Sie hatte Lucy versprochen, dass – wenn ihre Magie zur Neige gehen sollte – Levy einspringen und ihr von außen einen Teil ihrer eigenen Kraft geben würde, um die Zeremonie am Laufen zu halten. Auch darüber hatte sie nämlich mal etwas gelesen. Es gab einen Weg, wie ein Magier einem anderen von sich selbst Energie spenden konnte. Und sollte das nötig werden, würde Levy ihre Freundin sofort unterstützen, bevor das Ritual zu gefährlich für sie wurde.

Plötzlich zerriss ein markerschütterndes Brüllen, das eindeutig nicht mehr vom Wind kam, die sternenklare Nacht. Levy zuckte zusammen, schaute sich aber gleich wieder zu ihrer Freundin um. Erst da bemerkte sie, dass Lucys zeremonieller Gesang abrupt geendet hatte.

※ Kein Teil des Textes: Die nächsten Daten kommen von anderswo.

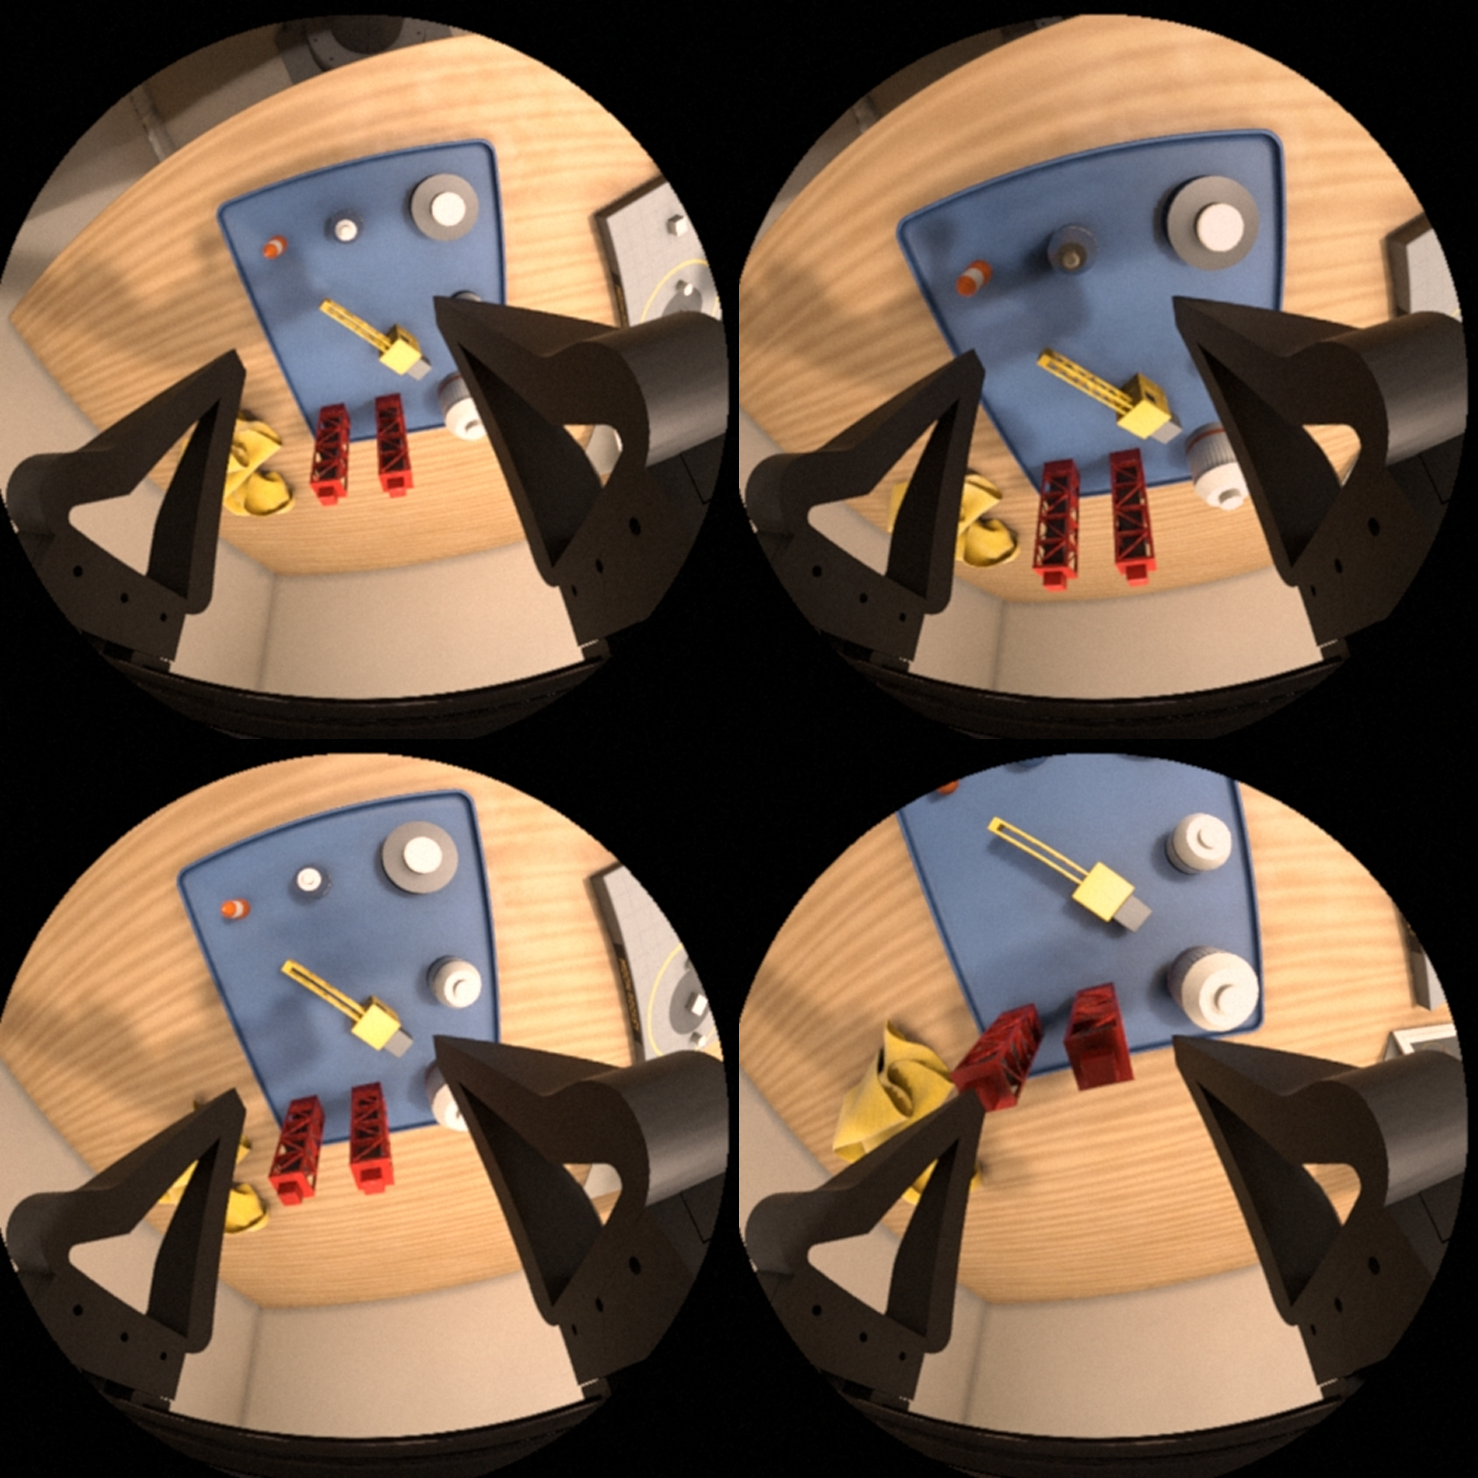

Ein zweites, wahrscheinlich noch lauteres Brüllen donnerte über die Lichtung, plötzlich war es windstill, aber die Luft vibrierte trotzdem, sodass Levy es in ihrem ganzen Körper kribbeln fühlen konnte. Panisch machte sie ein paar Schritte auf den Kreis zu und schrie Lucys Namen, wurde aber jäh von einer mächtigen Druckwelle, die von dessen Zentrum ausging, wieder zurückgeworfen und landete unsanft auf dem taunassen Boden.

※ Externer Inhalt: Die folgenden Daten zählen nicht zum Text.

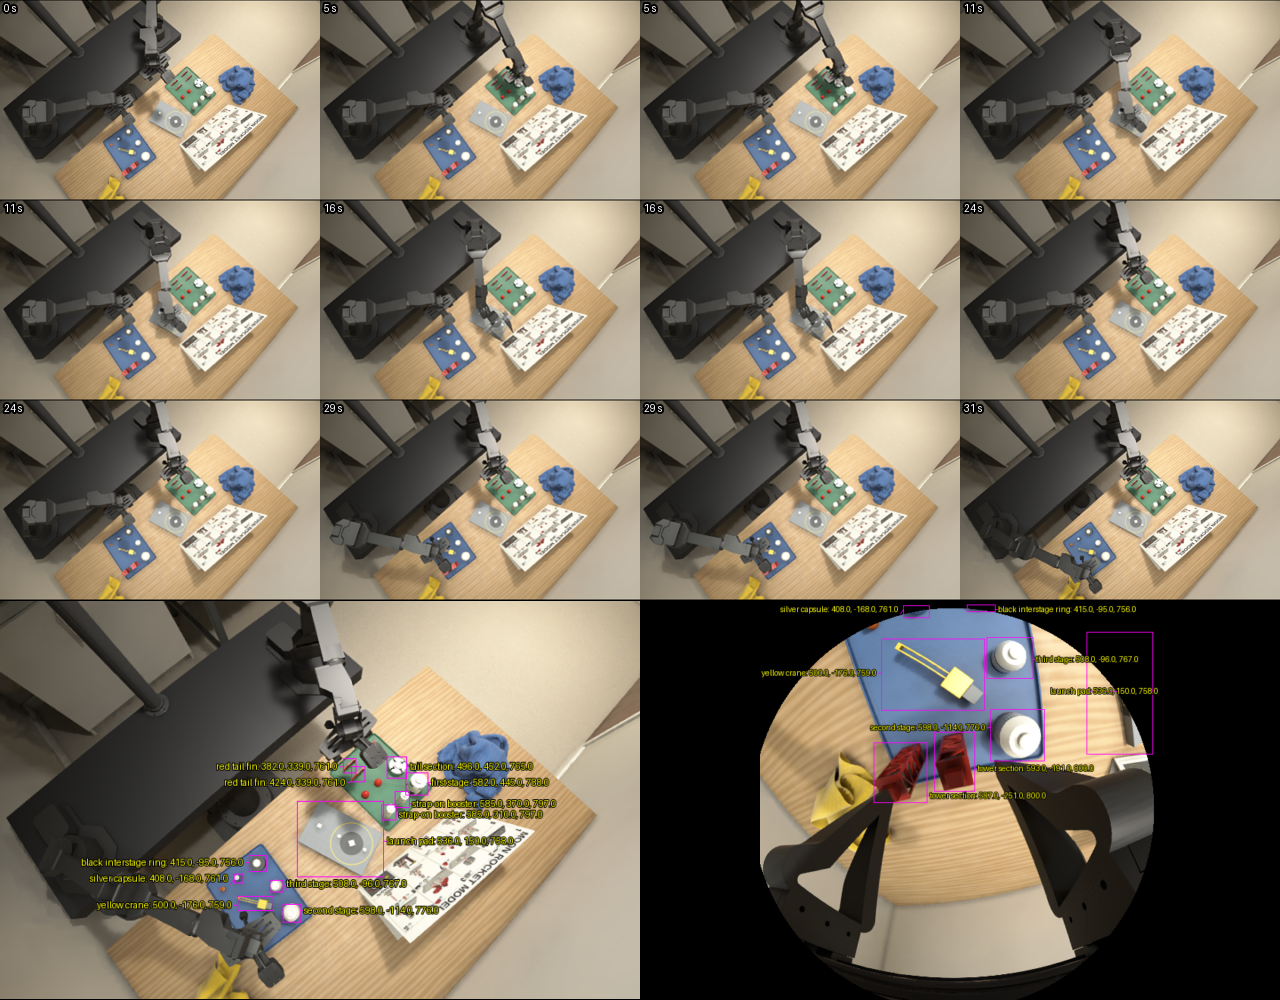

Der Ball aus lebendigem Licht, der die Stellargeistmagierin eingehüllt hatte, war zerplatzt. Glitzernde Funken stoben überall auf die Lichtung und in den Nachthimmel hinaus. Levy keuchte vor Schreck auf, als sie sah, dass Lucy waagrecht mitten in der Luft über der Mitte des Runenkreises schwebte. Die Schriftzeichen glommen nur noch schwächlich vor sich hin, dafür ging von Lucys Körper immer noch ein helles Strahlen aus, als wäre sie selbst zu einem Stern geworden, der nun am schwarzen Himmel stand.

Die kleine Blauhaarige wagte nicht sich zu rühren. Immer noch halb auf dem Boden liegend starrte sie atemlos auf die Szene vor ihr, wartete, lauschte. Aber es geschah nichts weiter. Es war beängstigend still geworden auf der großen Wiese.